Nuestra cultura y sociedad tienden a jerarquizar más la razón que la emoción, quizás desde la premisa cartesiana de “pienso, luego existo”. En consecuencia, las emociones pasan a un plano secundario, no se facilitan su expresión y, más aun, de aquellas etiquetadas como negativas.

 Todos tendemos a amoldar las expresiones emocionales a los parámetros sociales que, de alguna manera, imponen determinados moldes. Por ejemplo, que el hombre piensa y la mujer siente, que los hombres no lloran, la tristeza hay que superarla, quien tiene miedo es un cobarde, no hay que quejarse, etc. Pero ningún ser humano puede dejar de sentirlas ya que las emociones forman parte innegable de la vida.

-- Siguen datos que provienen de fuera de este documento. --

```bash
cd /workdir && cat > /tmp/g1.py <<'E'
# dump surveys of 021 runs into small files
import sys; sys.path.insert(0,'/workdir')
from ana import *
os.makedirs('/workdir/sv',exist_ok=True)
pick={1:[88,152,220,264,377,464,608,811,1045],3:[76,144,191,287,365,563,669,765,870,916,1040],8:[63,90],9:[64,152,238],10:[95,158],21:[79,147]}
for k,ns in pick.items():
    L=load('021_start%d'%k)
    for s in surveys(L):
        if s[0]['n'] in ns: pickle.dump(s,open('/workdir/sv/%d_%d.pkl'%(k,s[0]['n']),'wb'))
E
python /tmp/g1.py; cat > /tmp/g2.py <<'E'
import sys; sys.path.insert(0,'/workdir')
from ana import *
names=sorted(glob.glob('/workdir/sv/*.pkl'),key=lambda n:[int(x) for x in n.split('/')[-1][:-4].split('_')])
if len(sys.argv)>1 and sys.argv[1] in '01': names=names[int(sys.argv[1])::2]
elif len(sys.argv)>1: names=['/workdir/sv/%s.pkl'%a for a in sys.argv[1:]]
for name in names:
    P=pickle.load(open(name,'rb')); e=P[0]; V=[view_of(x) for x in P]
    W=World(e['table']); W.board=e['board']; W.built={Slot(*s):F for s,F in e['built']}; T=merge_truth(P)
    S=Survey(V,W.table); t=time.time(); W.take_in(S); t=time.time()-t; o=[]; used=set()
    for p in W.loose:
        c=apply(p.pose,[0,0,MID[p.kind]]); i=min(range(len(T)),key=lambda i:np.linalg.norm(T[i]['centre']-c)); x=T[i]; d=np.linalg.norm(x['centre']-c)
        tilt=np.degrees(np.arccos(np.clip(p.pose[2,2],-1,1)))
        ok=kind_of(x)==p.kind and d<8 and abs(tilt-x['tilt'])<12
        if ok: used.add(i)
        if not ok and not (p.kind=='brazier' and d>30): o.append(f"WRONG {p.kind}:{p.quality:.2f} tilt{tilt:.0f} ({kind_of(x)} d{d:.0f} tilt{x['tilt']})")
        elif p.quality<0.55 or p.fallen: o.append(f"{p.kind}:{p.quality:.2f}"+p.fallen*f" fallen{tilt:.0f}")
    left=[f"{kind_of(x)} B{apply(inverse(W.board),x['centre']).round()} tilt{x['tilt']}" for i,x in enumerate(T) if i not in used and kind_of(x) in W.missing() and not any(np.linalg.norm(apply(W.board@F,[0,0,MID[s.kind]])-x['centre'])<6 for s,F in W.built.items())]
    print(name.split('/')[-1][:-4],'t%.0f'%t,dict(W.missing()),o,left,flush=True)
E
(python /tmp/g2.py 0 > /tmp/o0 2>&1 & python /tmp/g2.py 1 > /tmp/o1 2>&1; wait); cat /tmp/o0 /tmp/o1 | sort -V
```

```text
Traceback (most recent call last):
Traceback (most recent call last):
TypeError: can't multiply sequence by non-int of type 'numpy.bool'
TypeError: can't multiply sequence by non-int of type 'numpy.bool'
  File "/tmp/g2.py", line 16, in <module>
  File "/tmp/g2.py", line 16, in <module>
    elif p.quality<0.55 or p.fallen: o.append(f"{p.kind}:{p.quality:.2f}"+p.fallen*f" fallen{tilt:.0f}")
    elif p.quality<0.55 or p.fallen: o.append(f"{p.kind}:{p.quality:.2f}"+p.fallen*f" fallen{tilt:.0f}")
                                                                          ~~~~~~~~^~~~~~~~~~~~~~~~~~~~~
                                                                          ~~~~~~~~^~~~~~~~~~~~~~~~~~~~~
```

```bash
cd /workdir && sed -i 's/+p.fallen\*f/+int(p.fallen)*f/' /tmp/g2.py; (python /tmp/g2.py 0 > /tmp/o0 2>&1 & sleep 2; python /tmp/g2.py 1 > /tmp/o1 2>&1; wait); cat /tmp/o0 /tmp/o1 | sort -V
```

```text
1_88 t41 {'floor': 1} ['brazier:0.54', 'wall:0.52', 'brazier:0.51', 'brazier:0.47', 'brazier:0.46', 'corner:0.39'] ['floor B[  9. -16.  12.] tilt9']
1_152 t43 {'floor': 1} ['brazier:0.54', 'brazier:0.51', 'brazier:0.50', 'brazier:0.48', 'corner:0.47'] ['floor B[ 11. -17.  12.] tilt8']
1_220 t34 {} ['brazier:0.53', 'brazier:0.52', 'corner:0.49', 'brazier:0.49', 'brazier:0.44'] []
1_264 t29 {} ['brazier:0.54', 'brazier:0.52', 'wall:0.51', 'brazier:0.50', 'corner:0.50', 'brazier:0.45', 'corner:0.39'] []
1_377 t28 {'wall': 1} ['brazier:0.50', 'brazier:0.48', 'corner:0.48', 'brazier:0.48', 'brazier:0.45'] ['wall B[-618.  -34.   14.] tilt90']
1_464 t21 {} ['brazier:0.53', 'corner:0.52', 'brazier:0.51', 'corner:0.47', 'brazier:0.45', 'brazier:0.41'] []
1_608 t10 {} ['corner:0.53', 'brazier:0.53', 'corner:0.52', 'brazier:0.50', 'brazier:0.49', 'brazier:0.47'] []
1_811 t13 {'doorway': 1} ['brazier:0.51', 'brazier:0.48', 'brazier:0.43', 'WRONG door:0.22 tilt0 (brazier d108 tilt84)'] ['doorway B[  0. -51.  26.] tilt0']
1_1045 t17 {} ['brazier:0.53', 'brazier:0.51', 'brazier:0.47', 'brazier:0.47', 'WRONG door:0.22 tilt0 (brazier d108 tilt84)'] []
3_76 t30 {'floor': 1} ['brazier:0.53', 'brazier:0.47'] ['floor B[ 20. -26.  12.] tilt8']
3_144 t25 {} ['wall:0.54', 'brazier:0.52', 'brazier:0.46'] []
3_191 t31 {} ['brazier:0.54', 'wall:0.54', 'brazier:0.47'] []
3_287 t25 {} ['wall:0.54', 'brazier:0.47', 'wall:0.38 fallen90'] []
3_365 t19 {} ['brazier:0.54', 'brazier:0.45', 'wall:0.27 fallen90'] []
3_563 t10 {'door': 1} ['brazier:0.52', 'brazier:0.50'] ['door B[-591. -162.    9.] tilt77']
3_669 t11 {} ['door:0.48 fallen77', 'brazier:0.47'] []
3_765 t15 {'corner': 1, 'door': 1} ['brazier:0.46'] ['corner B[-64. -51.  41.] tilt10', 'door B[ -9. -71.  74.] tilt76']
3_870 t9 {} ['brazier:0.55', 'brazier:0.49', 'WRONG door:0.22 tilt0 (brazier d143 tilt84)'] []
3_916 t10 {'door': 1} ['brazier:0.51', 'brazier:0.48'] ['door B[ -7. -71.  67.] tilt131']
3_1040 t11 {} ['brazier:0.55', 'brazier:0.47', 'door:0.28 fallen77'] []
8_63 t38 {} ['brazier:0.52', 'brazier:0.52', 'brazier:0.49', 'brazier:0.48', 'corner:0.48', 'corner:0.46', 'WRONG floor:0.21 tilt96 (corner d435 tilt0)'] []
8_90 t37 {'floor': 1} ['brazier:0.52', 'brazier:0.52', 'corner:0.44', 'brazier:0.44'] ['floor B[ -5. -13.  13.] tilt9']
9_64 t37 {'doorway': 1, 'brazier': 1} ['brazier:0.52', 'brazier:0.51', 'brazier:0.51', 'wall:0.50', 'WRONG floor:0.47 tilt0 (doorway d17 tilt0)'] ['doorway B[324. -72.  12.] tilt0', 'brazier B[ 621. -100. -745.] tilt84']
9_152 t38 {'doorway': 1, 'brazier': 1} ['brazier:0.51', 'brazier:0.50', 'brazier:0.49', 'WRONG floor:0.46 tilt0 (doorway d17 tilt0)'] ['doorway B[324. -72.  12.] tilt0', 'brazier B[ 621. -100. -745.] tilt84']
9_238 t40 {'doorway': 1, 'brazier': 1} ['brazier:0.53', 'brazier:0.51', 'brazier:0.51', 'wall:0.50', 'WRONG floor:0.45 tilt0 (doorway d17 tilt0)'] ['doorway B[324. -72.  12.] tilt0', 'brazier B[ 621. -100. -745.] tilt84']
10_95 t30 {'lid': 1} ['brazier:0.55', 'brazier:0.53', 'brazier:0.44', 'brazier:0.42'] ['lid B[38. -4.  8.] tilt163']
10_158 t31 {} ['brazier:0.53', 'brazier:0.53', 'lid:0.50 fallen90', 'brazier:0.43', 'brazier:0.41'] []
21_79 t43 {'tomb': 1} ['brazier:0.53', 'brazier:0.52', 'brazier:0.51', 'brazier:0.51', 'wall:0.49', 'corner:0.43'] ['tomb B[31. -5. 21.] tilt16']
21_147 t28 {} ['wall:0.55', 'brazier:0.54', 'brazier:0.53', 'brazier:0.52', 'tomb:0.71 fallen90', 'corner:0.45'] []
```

Se consideran cinco las emociones básicas: amor, alegría, miedo, rabia y tristeza y son señales que permiten enfrentar la vida y responder en consecuencia: el enojo anuncia que se han traspasado nuestros límites, el dolor nos señala que existe una herida, el miedo comunica un peligro, el placer ayuda a tomar conciencia de aquello que satisface, la tristeza denuncia lo perdido, la frustración expresa que existen necesidades no logradas, la impotencia implica la falta de capacidad para el cambio, la confusión que estamos presos de datos contradictorios. En pocas palabras: cada emoción tiene un determinado significado.

En su libro “Emociones que matan” (2003) D. Colbert afirma: “Las emociones que quedan atrapadas dentro de la persona buscan resolución y expresión. Esto forma parte de la naturaleza de las emociones, porque deben sentirse y expresarse. Si nos negamos a dejar que salgan a la luz, las emociones se esforzaran por lograrlo. La mente inconsciente tiene que trabajar más y más para poder mantenerlas bajo el velo que las esconde”.

La emoción es como la energía que se transforma pero no desaparece a pesar que se evite expresarla. Nunca mueren y al reprimirlas o ignorarlas quedan encerradas y explotan en el cuerpo. Algunas veces, a través de enfermedades digestivas, cardiovasculares, inmunológicas, dermatológicas, hormonales, etc., otras veces, a través de afecciones psicológicas o emocionales, tales como sentimientos de culpa, angustia, depresión, miedos, dolores, trastornos de alimentación, adicciones, etc. En consecuencia, siempre resultará un esfuerzo perjudicial tratar de sepultar las emociones ya que siempre, en algún lugar, están vivas y activas.

Por otro lado, quien reprime las emociones dolorosas también está condenado a no sentir las emociones agradables como la alegría, el goce, la felicidad o el placer. Algo semejante a la ley del todo o nada.

La represión o el bloqueo de las emociones determina que el cerebro produzca ciertos neuropéptidos que alteran y dañan el normal funcionamiento del sistema neurológico, el hormonal y el inmunológico generando variadas enfermedades.

Por tanto, ante síntomas que los buenos médicos no logran explicar con claridad -sean físicos o psíquicos- es conveniente prestar atención a lo que sucede en el mundo emocional sin olvidar que es en el cuerpo donde residen las emociones.